4/ Je regrette la conception trop classique (et pour tout dire dépassée) que Joseph a de la géopolitique : il la considère encore dans la perspective de MacKinder et Spykman, alors qu'elle a beaucoup évolué : je l'avais déjà constaté dans un des ses articles de DSI sur le sujet..... Bref, Joseph, la géopolitique, ce n'est pas seulement de la maîtrise de territoire, c'est devenu plus compliqué (et complexe : voir ici) que ça ! Toutefois, son aperçu sur la géopolitique des flux (p. 96) est excellent.

5/ Il est en revanche à son meilleur dans les chapitres 5 (les fondements de la puissance navale) et 6 (guerre totale et opérations limitées) où sa science est encyclopédique... et compréhensible. J'ai ainsi saisi la distinction entre flotte de haute mer (combat naval), garde-côte (sécurité et sauvegarde) et diplomatie navale (p. 150 & 151) même si les aperçus finaux sur la diplomatie navale (chapitre 10) m'ont un peu déçu, peut-être parce que les doctrines sont moins établies. De même, les dispositifs navals se rapprochent des côtes (p. 195). J'aime bien l'exposé des tendances : marsupialisation, réticulation, technologie, forces spéciales... malgré l'abus de "idéal-typique" et d’impact au lieu de conséquence.

6/ Excellente présentation de "l'avenir naval" p. 443.

Bref, un livre indispensable, me semble-t-il, aussi bien au néophyte comme moi qu'au spécialiste qui veut pouvoir picorer des références. A inclure dans toute bibliothèque stratégique qui se respecte. Un vin de garde qui, en même temps, peut se déguster tous les dimanches : incroyable !

O. Kempf

Commentaires

1. Le samedi 20 août 2011, 19:31 par

Salut Olivier et... grand merci pour cette critique élogieuse ;o)

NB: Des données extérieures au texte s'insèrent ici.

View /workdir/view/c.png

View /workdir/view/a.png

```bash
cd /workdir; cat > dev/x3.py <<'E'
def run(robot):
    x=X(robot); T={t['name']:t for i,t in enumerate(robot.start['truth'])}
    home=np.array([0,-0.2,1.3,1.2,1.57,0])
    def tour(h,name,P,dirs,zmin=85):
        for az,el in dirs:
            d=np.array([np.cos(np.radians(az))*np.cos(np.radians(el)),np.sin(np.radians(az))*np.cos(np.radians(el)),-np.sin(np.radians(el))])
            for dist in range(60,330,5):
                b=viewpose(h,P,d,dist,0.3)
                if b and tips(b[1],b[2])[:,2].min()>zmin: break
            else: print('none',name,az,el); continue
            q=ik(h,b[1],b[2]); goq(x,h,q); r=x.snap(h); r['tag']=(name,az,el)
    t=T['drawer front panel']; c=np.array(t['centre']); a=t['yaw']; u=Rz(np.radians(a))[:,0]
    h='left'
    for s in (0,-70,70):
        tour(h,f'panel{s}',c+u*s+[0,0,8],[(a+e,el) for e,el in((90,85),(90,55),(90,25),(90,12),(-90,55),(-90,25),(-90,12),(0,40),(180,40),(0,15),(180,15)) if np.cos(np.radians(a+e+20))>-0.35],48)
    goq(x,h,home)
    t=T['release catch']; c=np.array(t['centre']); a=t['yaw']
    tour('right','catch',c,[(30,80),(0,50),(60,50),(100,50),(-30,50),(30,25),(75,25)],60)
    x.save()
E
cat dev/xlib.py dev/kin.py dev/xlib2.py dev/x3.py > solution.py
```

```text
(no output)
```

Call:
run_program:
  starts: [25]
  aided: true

Ah, la nature de la géopolitique, grande question ! Personnellement, je suis de la "vieille école" : la géopolitique est une épistémologie des rapports politiques rapportés/soumis au territoire. Eviter une soumission/détermination excessive au territoire exige d'en rester à une vsion globale, presque étherée. En ce sens, elle est effectivement peu évolutive (sur les histoires de géopo des flux, d'ailleurs, il s'agit plus d'un ultime apex, à la frontière avec les relations internationales).

En deçà de la vision globale, on tombe, selon moi (mais l'article du DSI revient plus avant sur cette question) dans des relations internationales/études de politique étrangère qui ne sont pas qu'une série de paradigmes ultra-théoriques en compétition ;o)

Ouh, ça sent le débat ;o)))) Bonne rentrée à toi !

égéa : tiens, j'ai un article à te proposer dans DSI sur le sujet, si ça te dis. Ou encore, ce que tu n'as jamais fait : un débat ?

2. Le samedi 20 août 2011, 19:31 par Midship

Bon, j'ai une question naïve. Sachant que lire prend du temps, il faut faire des choix. Faut-il donc lire le livre de JH ou la Diplomatie navale de Hervé Coutau-Bégarie ?

Prenons un jeune officier de marine au hasard. Lequel des deux livres faut-il lui mettre dans la caboche ?

égéa : eh behhhhh ! voilà une question qu'elle est bonne ! techniquement, diplo navale fait un chapitre d'henrotin et tout le  livre de HCB. MAis c'est aussi une des missions les plus actuelles. Bref, je commencerait par Henrotin, et ensuite je creuserai avec HCB. Mais je ne l'ai pas lu, donc mon conseil est drôlement partial....

3. Le samedi 20 août 2011, 19:31 par

Le livre d'HCB, que j'ai commencé à lire, est plutôt fait pour construire une politique de diplomatie navale. Je ne l'ai pas lu en entier, mais je crois bien sentir qu'il dépasse par l'ampleur de ses enseignements (claque sur claque page après page) l'action du seule navire. Je te conseillerais de commencer par Les fondements en premier lieu.